‘Pretty straightforward’: White House denies it lacks coherent strategy on Iran

The White House rejects claims by Democrats that it lacks a coherent strategy on Iran, claiming President Trump is following a consistent approach designed to pressure Iran to drop its nuclear weapons program and stop fomenting violence in the Middle East.

“The strategy for Iran is pretty straightforward,” said the senior administration official. “Give up your terrorist activity and malign behavior. Give up your persistent pursuit of nuclear weapons and focus your effort on the Iranian people and making Iran a great nation, which it has all the potential to be.

“Our strategy has been, Iran can have a prosperous future. The Iranians are good people. They are smart; they are well educated.

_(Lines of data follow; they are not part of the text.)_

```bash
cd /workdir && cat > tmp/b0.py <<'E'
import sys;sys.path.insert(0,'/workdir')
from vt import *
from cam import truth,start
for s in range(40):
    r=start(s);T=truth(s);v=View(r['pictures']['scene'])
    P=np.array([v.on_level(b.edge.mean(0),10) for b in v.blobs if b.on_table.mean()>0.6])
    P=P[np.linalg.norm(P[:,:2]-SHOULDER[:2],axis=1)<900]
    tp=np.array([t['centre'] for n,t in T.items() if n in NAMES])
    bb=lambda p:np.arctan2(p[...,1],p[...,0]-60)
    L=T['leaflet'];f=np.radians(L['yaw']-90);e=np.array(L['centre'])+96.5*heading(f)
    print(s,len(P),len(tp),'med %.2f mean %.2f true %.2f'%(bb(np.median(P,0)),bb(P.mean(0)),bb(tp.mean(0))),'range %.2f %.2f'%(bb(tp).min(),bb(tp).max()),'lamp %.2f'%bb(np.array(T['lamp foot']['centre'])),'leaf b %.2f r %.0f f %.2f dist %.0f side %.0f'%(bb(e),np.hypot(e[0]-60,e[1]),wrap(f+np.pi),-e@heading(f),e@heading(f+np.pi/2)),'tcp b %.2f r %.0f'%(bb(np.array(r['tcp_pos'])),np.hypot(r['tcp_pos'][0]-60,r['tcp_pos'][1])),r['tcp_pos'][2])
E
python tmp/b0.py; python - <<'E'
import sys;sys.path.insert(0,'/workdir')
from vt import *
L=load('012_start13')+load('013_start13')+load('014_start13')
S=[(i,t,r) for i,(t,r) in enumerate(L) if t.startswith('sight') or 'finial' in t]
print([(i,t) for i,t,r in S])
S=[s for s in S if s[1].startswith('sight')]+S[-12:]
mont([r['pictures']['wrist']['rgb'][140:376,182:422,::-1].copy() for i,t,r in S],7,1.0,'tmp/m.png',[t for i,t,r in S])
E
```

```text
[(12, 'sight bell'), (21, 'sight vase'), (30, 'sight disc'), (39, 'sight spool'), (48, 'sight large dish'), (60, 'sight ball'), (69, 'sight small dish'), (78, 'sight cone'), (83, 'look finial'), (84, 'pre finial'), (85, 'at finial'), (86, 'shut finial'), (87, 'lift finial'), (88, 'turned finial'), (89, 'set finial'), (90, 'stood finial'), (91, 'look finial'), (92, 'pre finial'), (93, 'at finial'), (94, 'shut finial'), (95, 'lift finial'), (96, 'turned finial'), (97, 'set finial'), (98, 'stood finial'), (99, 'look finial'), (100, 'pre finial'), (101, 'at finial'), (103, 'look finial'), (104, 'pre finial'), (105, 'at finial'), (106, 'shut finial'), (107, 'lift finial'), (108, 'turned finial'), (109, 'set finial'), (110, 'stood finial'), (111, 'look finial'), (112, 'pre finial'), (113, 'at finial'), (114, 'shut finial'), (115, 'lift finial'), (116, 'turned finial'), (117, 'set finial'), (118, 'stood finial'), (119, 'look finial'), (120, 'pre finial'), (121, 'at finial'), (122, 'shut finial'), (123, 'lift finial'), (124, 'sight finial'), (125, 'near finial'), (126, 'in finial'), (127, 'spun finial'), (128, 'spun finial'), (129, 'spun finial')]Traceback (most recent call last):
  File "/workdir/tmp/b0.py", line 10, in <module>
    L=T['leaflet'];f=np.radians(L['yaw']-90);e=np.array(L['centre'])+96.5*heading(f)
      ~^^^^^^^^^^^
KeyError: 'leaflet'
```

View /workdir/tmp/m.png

There’s a bright future for Iran, but they have to make a decision,” said the official. “There are two paths: They can do what’s right for the Iranian people, or they can continue to try to build a nuclear program and lead terrorist efforts throughout the Middle East.”

The U.S. strike that killed Quds Force Gen. Qassem Soleimani last week has been pegged alternately as “reckless,” “collapsing the moral space between the US and its enemies,” and not part of a coherent strategy.

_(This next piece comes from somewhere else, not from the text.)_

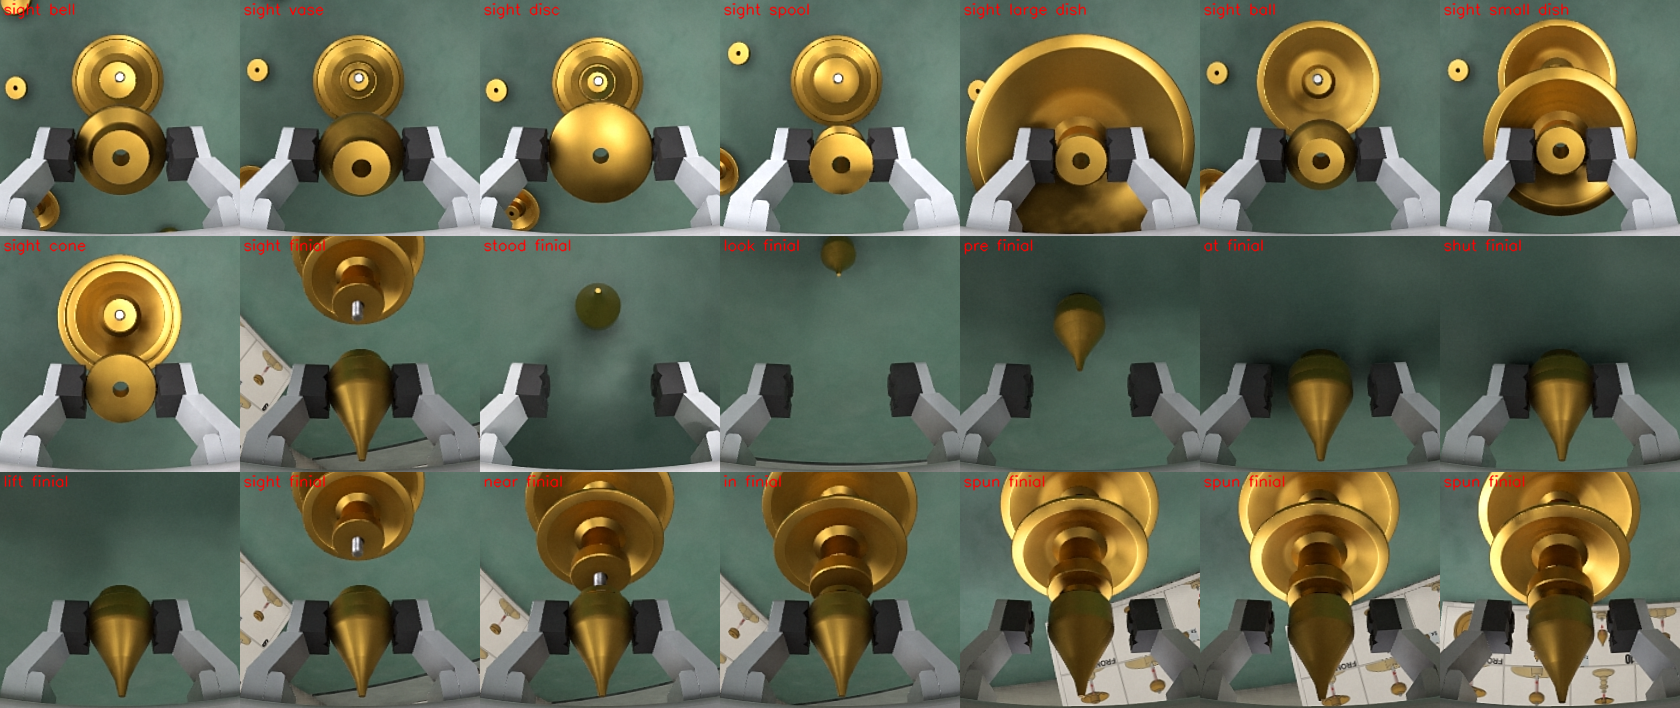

“President Trump has no strategy here, no endgame,” former Vice President Joe Biden said Tuesday in New York. “His constant mistakes and poor decision-making have left the United States with a limited slate of options moving forward. And most of those options are bad.”

The attack broke with a year of muted action in response to increased provocation from Iran. “It hard to envision how this ends short of war,” wrote the Obama administration’s national security adviser Susan Rice over the weekend.

Trump has repeatedly voiced his intent to withdraw U.S. troops from the Middle East and is now facing questions about where the assassination of Iran’s top general fits within this. As commander of the elite Quds Force, Soleimani led the Islamic Revolutionary Guard Corps as it pursued terrorist operations and sought to further Iranian interests through a network of proxies and foreign partners.

The senior administration official suggested killing Soleimani to prevent potential new strikes against American interests is not inconsistent with a broader strategy.

“We saw a threat, whether it would have been carried out today, tomorrow, in the near future — it was clear and present,” a senior administration official said. The White House’s strategy for Iran hasn’t changed, this official said. “People said there’s no way that unilateral sanctions can be effective, and that’s proven to be wrong.”

Underlying the pressure on Iran has been an escalating series of strikes and counterstrikes.

If you look at the progression, the “tit for tat,” said Amy Myers Jaffe, an expert on energy security and a senior fellow at the Council on Foreign Relations. It began in 2018 with the targeting by Iran of two Iranian Kurdish opposition party headquarters in Iraqi Kurdistan, killing 18. It was a “ratcheting up,” Jaffe said, culminating in the attack last week on the U.S. Embassy in Baghdad.

After that, Trump ordered Soleimani to be taken out.

Tehran is under pressure, and the weight of sanctions on a faltering economy leads Jaffe to question how well-equipped Iran is to handle escalation. They are not in a position economically to fight a war, Jaffe said.

“Iran has had forty years of whipping up this sort of rhetoric. They specialize in that,” said former Obama State Department official Ray Takeyh. But they have struggled to assess an American political leadership they don’t get and a president who has “unsettled” them.

Domestically, Iran has other issues, with the country’s leadership facing an aggrieved populace. Tired of a government “held together not with piety but patronage,” Takeyh said, and “tired of wasting Persian resources on Arab civil wars.”

“They had continued to enrich uranium, develop mass centrifuges, and ballistic missiles,” and had reactivated a nuclear facility nestled in the mountains. “For all practical purposes, they had pulled out of the agreement,” Takeyh said.

Trump’s strategy “operates on instinct,” said Takeyh. In the case of killing Soleimani, “I think his instincts have been sound. Instinctively, he seems to recognize that the demonstration of American power can, among adversaries … restore deterrent power.”

As for where Iran stands today, Takeyh said to imagine the hit to your team when an elite player is injured. “Go across the street to Brooklyn and see how they are doing without Kevin Durant,” Takeyh said, referring to the injured star of basketball’s Brooklyn Nets.